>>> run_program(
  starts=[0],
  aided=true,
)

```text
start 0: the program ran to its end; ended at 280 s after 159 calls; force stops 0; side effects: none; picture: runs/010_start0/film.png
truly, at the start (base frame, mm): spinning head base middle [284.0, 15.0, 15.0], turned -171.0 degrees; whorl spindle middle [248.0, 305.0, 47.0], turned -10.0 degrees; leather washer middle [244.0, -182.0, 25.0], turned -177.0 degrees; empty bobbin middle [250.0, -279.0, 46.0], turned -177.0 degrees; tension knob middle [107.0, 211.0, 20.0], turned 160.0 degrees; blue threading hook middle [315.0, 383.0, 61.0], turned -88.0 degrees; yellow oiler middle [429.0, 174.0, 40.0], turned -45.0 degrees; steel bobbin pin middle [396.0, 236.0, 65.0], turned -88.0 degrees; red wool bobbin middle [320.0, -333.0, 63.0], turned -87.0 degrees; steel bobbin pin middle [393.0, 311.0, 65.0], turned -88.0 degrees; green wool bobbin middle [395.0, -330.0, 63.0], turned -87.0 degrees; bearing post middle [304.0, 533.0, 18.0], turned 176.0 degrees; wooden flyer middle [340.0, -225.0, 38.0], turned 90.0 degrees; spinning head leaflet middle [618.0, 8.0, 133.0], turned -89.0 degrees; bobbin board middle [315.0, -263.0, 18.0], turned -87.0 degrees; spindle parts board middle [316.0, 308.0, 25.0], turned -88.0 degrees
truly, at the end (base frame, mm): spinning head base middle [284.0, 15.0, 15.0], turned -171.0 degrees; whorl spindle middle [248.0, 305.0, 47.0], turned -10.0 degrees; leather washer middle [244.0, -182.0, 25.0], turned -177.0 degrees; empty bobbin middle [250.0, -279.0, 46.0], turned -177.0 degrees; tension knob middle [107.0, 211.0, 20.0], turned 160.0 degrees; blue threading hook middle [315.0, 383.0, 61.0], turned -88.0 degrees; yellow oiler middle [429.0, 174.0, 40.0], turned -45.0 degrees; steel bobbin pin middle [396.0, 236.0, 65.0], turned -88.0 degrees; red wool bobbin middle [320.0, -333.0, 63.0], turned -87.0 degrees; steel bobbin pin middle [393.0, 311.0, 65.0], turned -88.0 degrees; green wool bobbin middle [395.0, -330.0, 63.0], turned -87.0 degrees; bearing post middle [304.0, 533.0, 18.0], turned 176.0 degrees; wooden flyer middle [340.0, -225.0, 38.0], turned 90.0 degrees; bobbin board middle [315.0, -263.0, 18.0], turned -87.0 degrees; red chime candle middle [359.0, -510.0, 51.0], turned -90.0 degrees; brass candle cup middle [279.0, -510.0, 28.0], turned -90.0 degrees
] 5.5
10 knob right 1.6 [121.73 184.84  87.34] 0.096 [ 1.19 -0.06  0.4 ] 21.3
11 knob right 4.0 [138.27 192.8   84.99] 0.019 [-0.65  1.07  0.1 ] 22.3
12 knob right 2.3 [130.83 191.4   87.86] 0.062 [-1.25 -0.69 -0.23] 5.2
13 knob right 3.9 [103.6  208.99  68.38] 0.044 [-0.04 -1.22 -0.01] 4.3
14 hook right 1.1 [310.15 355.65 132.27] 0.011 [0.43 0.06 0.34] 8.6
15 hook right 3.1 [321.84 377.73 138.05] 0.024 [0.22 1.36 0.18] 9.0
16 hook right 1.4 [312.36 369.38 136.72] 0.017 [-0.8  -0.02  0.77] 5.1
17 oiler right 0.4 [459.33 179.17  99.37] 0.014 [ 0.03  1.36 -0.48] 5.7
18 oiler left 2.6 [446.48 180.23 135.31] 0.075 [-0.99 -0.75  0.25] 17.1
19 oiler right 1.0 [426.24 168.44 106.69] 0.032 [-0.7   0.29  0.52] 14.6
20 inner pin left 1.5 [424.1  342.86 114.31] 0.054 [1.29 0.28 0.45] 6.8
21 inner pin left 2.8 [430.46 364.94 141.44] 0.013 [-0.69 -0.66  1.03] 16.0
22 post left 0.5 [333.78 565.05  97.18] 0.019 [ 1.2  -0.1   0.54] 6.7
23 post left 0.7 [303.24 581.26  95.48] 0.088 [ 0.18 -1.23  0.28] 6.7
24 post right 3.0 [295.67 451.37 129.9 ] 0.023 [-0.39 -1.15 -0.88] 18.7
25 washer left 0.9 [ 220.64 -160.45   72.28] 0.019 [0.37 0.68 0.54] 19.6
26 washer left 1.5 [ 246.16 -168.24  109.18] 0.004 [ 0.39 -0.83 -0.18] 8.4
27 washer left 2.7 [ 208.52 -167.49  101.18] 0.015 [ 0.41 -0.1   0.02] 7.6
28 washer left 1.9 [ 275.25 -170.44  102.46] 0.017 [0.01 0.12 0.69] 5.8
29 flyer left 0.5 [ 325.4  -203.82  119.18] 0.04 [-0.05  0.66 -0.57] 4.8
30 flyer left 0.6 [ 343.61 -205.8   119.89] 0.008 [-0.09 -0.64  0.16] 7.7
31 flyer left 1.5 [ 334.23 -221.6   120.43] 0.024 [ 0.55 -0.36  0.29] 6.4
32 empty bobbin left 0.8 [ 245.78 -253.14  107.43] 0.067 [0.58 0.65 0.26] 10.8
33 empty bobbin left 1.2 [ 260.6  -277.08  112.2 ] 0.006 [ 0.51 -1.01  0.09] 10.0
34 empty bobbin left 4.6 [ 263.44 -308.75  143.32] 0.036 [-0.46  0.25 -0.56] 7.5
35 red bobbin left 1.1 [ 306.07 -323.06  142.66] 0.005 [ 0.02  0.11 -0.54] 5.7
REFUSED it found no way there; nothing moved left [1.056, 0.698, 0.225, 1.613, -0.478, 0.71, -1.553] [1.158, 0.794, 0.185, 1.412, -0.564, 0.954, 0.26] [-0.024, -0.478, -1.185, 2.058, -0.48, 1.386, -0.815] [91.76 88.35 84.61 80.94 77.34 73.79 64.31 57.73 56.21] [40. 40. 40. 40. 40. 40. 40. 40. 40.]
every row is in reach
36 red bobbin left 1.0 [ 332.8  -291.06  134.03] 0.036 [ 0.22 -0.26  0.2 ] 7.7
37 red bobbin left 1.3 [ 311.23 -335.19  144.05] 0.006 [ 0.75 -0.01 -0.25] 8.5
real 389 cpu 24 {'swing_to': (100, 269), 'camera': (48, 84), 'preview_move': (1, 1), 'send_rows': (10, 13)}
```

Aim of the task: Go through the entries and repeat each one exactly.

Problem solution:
>>> run_program(
  starts=[0],
  aided=true,
)

```text
start 0: the program ran to its end; ended at 280 s after 159 calls; force stops 0; side effects: none; picture: runs/010_start0/film.png
truly, at the start (base frame, mm): spinning head base middle [284.0, 15.0, 15.0], turned -171.0 degrees; whorl spindle middle [248.0, 305.0, 47.0], turned -10.0 degrees; leather washer middle [244.0, -182.0, 25.0], turned -177.0 degrees; empty bobbin middle [250.0, -279.0, 46.0], turned -177.0 degrees; tension knob middle [107.0, 211.0, 20.0], turned 160.0 degrees; blue threading hook middle [315.0, 383.0, 61.0], turned -88.0 degrees; yellow oiler middle [429.0, 174.0, 40.0], turned -45.0 degrees; steel bobbin pin middle [396.0, 236.0, 65.0], turned -88.0 degrees; red wool bobbin middle [320.0, -333.0, 63.0], turned -87.0 degrees; steel bobbin pin middle [393.0, 311.0, 65.0], turned -88.0 degrees; green wool bobbin middle [395.0, -330.0, 63.0], turned -87.0 degrees; bearing post middle [304.0, 533.0, 18.0], turned 176.0 degrees; wooden flyer middle [340.0, -225.0, 38.0], turned 90.0 degrees; spinning head leaflet middle [618.0, 8.0, 133.0], turned -89.0 degrees; bobbin board middle [315.0, -263.0, 18.0], turned -87.0 degrees; spindle parts board middle [316.0, 308.0, 25.0], turned -88.0 degrees
truly, at the end (base frame, mm): spinning head base middle [284.0, 15.0, 15.0], turned -171.0 degrees; whorl spindle middle [248.0, 305.0, 47.0], turned -10.0 degrees; leather washer middle [244.0, -182.0, 25.0], turned -177.0 degrees; empty bobbin middle [250.0, -279.0, 46.0], turned -177.0 degrees; tension knob middle [107.0, 211.0, 20.0], turned 160.0 degrees; blue threading hook middle [315.0, 383.0, 61.0], turned -88.0 degrees; yellow oiler middle [429.0, 174.0, 40.0], turned -45.0 degrees; steel bobbin pin middle [396.0, 236.0, 65.0], turned -88.0 degrees; red wool bobbin middle [320.0, -333.0, 63.0], turned -87.0 degrees; steel bobbin pin middle [393.0, 311.0, 65.0], turned -88.0 degrees; green wool bobbin middle [395.0, -330.0, 63.0], turned -87.0 degrees; bearing post middle [304.0, 533.0, 18.0], turned 176.0 degrees; wooden flyer middle [340.0, -225.0, 38.0], turned 90.0 degrees; bobbin board middle [315.0, -263.0, 18.0], turned -87.0 degrees; red chime candle middle [359.0, -510.0, 51.0], turned -90.0 degrees; brass candle cup middle [279.0, -510.0, 28.0], turned -90.0 degrees
] 5.5
10 knob right 1.6 [121.73 184.84  87.34] 0.096 [ 1.19 -0.06  0.4 ] 21.3
11 knob right 4.0 [138.27 192.8   84.99] 0.019 [-0.65  1.07  0.1 ] 22.3
12 knob right 2.3 [130.83 191.4   87.86] 0.062 [-1.25 -0.69 -0.23] 5.2
13 knob right 3.9 [103.6  208.99  68.38] 0.044 [-0.04 -1.22 -0.01] 4.3
14 hook right 1.1 [310.15 355.65 132.27] 0.011 [0.43 0.06 0.34] 8.6
15 hook right 3.1 [321.84 377.73 138.05] 0.024 [0.22 1.36 0.18] 9.0
16 hook right 1.4 [312.36 369.38 136.72] 0.017 [-0.8  -0.02  0.77] 5.1
17 oiler right 0.4 [459.33 179.17  99.37] 0.014 [ 0.03  1.36 -0.48] 5.7
18 oiler left 2.6 [446.48 180.23 135.31] 0.075 [-0.99 -0.75  0.25] 17.1
19 oiler right 1.0 [426.24 168.44 106.69] 0.032 [-0.7   0.29  0.52] 14.6
20 inner pin left 1.5 [424.1  342.86 114.31] 0.054 [1.29 0.28 0.45] 6.8
21 inner pin left 2.8 [430.46 364.94 141.44] 0.013 [-0.69 -0.66  1.03] 16.0
22 post left 0.5 [333.78 565.05  97.18] 0.019 [ 1.2  -0.1   0.54] 6.7
23 post left 0.7 [303.24 581.26  95.48] 0.088 [ 0.18 -1.23  0.28] 6.7
24 post right 3.0 [295.67 451.37 129.9 ] 0.023 [-0.39 -1.15 -0.88] 18.7
25 washer left 0.9 [ 220.64 -160.45   72.28] 0.019 [0.37 0.68 0.54] 19.6
26 washer left 1.5 [ 246.16 -168.24  109.18] 0.004 [ 0.39 -0.83 -0.18] 8.4
27 washer left 2.7 [ 208.52 -167.49  101.18] 0.015 [ 0.41 -0.1   0.02] 7.6
28 washer left 1.9 [ 275.25 -170.44  102.46] 0.017 [0.01 0.12 0.69] 5.8
29 flyer left 0.5 [ 325.4  -203.82  119.18] 0.04 [-0.05  0.66 -0.57] 4.8
30 flyer left 0.6 [ 343.61 -205.8   119.89] 0.008 [-0.09 -0.64  0.16] 7.7
31 flyer left 1.5 [ 334.23 -221.6   120.43] 0.024 [ 0.55 -0.36  0.29] 6.4
32 empty bobbin left 0.8 [ 245.78 -253.14  107.43] 0.067 [0.58 0.65 0.26] 10.8
33 empty bobbin left 1.2 [ 260.6  -277.08  112.2 ] 0.006 [ 0.51 -1.01  0.09] 10.0
34 empty bobbin left 4.6 [ 263.44 -308.75  143.32] 0.036 [-0.46  0.25 -0.56] 7.5
35 red bobbin left 1.1 [ 306.07 -323.06  142.66] 0.005 [ 0.02  0.11 -0.54] 5.7
REFUSED it found no way there; nothing moved left [1.056, 0.698, 0.225, 1.613, -0.478, 0.71, -1.553] [1.158, 0.794, 0.185, 1.412, -0.564, 0.954, 0.26] [-0.024, -0.478, -1.185, 2.058, -0.48, 1.386, -0.815] [91.76 88.35 84.61 80.94 77.34 73.79 64.31 57.73 56.21] [40. 40. 40. 40. 40. 40. 40. 40. 40.]
every row is in reach
36 red bobbin left 1.0 [ 332.8  -291.06  134.03] 0.036 [ 0.22 -0.26  0.2 ] 7.7
37 red bobbin left 1.3 [ 311.23 -335.19  144.05] 0.006 [ 0.75 -0.01 -0.25] 8.5
real 389 cpu 24 {'swing_to': (100, 269), 'camera': (48, 84), 'preview_move': (1, 1), 'send_rows': (10, 13)}
```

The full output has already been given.